Adhesion G protein-coupled receptors (aGPCR) are functionally and structurally highly diverse receptors displaying unique structural features that set them apart from other GPCRs. They are often described as hybrid molecules fulfilling dual roles in adhesion and signalling. Their most striking features are their extraordinarily long N termini encompassing various domains associated with cell-cell or cell-matrix adhesion. Via these extracellular entities, which are autocatalytically cleaved in some Adhesion GPCRs, these receptors mediate different functions: classical G protein signals, adhesion, but also functions solely dependent on the N terminus, which are highly unusual for GPCRs. We found that Adhesion GPCR even convey signals through their N termini (trans function) in addition to the classical G protein signals (cis function) (Fig. 1).

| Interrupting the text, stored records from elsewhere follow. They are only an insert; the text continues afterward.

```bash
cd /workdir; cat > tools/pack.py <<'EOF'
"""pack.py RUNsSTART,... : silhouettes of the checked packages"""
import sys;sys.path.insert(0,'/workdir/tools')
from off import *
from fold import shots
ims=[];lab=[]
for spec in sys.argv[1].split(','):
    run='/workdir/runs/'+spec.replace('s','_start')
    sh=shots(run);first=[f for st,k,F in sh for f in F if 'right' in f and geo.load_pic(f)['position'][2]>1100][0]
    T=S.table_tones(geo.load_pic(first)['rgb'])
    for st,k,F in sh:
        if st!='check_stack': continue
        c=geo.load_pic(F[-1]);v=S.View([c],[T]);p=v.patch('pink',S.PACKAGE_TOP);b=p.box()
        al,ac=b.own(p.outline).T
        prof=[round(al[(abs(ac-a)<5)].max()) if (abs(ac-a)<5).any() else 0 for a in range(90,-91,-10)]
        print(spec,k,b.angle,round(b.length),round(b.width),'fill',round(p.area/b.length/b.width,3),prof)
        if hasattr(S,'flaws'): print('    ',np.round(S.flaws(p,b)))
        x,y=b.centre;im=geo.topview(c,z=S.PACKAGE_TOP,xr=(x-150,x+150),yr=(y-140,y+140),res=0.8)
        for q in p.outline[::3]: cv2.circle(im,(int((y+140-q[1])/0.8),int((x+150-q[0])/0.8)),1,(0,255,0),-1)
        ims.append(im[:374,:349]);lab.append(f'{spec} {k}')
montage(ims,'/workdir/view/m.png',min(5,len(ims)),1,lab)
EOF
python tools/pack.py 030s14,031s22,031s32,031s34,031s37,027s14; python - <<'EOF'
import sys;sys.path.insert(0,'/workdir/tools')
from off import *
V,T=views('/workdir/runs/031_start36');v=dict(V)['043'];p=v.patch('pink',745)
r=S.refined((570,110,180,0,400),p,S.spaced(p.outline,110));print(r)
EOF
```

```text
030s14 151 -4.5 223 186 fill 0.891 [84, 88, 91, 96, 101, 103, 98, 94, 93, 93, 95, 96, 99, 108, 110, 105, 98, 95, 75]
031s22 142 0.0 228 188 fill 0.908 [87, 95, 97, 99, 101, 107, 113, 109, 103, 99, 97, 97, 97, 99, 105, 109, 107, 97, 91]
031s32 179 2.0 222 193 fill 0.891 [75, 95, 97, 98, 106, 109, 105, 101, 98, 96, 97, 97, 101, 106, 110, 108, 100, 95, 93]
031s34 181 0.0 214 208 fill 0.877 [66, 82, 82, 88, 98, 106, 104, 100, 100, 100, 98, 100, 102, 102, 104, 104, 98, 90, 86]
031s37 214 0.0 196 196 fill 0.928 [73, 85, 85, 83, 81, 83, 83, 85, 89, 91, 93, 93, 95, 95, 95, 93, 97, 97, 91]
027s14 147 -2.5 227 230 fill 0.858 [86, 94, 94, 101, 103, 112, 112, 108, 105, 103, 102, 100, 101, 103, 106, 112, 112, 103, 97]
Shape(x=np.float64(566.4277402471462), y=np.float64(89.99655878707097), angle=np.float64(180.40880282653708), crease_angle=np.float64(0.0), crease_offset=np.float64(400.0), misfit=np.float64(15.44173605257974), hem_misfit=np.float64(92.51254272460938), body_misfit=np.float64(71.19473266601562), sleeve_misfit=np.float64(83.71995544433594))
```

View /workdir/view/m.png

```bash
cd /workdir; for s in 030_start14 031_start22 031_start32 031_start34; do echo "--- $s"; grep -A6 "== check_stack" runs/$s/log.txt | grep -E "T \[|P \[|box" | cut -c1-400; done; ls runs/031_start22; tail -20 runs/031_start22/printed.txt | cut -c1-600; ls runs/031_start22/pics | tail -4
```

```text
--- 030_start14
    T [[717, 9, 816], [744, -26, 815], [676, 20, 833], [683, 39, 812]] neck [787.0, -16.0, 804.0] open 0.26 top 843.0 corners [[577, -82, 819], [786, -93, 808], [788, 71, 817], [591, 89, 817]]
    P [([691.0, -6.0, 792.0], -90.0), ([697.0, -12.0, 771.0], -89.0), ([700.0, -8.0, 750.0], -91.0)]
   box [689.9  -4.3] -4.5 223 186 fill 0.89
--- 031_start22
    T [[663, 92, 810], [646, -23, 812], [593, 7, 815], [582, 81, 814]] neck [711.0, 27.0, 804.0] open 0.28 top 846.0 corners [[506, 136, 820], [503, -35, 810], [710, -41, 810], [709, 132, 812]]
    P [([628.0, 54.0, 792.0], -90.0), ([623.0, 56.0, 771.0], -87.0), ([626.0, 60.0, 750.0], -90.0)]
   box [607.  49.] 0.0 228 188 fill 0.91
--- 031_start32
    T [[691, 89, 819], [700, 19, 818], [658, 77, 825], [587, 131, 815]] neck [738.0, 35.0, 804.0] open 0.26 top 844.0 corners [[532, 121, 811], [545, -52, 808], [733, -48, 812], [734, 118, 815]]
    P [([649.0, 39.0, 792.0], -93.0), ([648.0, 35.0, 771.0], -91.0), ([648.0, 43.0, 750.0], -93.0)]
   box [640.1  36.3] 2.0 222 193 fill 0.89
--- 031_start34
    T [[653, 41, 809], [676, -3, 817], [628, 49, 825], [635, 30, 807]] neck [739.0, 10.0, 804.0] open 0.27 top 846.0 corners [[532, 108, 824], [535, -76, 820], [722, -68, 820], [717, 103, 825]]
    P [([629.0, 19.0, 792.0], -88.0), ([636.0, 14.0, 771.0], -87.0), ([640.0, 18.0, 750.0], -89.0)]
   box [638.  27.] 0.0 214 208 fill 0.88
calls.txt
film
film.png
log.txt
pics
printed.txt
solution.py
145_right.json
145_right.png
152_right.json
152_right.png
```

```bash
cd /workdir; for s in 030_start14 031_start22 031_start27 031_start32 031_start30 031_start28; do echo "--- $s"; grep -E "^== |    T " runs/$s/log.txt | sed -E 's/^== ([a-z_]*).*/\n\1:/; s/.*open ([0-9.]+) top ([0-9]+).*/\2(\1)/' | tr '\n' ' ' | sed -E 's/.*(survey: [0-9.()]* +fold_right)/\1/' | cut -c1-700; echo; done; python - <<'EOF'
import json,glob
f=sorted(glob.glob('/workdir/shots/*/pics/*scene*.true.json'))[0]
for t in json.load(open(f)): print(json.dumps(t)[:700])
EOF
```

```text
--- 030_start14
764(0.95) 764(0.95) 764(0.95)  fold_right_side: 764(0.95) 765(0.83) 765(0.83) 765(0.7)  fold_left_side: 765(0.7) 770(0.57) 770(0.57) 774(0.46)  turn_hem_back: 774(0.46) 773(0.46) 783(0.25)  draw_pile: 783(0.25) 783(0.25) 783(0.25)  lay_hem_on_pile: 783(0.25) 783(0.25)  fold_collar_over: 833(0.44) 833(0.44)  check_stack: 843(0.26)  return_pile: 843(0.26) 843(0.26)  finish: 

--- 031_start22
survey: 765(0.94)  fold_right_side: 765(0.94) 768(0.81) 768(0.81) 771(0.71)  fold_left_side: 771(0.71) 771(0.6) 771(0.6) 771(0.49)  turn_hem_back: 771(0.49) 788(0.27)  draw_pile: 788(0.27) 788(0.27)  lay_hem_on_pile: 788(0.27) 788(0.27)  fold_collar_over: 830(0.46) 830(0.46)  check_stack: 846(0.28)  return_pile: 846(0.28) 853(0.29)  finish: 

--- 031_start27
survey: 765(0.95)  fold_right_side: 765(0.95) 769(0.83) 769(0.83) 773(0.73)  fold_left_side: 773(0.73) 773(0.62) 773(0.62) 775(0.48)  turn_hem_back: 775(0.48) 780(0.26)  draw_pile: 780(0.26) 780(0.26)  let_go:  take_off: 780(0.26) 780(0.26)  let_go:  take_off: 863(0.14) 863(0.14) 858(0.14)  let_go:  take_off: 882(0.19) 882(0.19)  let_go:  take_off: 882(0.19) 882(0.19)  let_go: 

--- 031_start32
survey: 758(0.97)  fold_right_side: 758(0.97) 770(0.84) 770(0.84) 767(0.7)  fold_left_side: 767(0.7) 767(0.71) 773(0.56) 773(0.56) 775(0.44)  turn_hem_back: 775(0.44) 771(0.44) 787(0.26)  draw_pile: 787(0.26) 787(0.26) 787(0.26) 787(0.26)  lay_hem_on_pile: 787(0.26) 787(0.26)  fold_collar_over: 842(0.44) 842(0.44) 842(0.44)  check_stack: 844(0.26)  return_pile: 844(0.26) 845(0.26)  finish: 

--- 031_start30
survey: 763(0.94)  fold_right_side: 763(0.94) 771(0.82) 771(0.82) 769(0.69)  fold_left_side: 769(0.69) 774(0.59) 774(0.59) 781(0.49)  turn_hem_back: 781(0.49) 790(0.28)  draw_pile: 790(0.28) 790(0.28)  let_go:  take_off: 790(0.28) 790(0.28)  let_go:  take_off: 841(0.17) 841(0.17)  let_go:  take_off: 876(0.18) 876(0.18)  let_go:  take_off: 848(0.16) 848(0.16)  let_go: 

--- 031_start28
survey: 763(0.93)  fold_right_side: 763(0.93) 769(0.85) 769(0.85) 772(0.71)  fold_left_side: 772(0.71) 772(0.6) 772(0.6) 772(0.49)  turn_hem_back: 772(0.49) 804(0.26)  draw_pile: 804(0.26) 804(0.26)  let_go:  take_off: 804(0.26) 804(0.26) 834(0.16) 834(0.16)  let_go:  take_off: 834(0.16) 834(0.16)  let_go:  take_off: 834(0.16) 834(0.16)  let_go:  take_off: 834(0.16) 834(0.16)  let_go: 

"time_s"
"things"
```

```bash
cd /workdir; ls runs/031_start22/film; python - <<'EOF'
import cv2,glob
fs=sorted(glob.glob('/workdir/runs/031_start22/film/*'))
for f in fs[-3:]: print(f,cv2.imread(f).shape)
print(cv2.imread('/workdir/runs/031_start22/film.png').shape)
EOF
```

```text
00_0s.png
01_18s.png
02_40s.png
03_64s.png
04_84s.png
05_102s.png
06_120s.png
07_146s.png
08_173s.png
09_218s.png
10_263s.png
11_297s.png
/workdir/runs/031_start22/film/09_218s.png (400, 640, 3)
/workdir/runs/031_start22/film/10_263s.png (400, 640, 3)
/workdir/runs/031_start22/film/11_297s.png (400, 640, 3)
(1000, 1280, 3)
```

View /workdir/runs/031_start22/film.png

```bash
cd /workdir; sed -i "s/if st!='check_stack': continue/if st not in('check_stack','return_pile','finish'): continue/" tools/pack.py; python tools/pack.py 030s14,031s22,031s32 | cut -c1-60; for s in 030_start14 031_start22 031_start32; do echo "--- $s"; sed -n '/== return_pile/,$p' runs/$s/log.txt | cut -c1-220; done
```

One main focus of our work is to understand how Adhesion GPCRs mediate these numerous molecular functions and how the extraordinarily long and complex N termini integrate them in a tissue- and cell type-specific manner. For this purpose, we employ cellular, genetical, biochemical and pharmacological analyses to investigate expression and signalling properties of the receptors. Further, we aim to identify and characterise interaction partners of the N termini as well as molecules activating the receptors in different contexts and map their binding properties to gain insights on the cis versus the trans function. Interestingly, the repertoire of many Adhesion GPCRs is enlarged by the occurrence of splice variants, yielding a plethora of yet to be investigated variants, which might be one way of realising different receptor functions. To elucidate these variants, their properties and physiological impact, we use structure-function analyses in various cellular contexts as well as in vivo in the roundworm C. elegans.
The molecular functions of Adhesion GPCRs have an immediate impact on cellular shape and characteristics, which form the basis for cellular responses to Adhesion GPCR activation. This is especially the case as several Adhesion GPCR have been shown to bind to extracellular matrix proteins and also modulate cytoskeletal rearrangements. We aim to characterise the impact Adhesion GPCRs have on the cytoskeletal components as well as the extracellular matrix and the underlying mechanisms in vitro in biochemical and cellular analyses and in vivo in the nematode C. elegans (Fig. 2).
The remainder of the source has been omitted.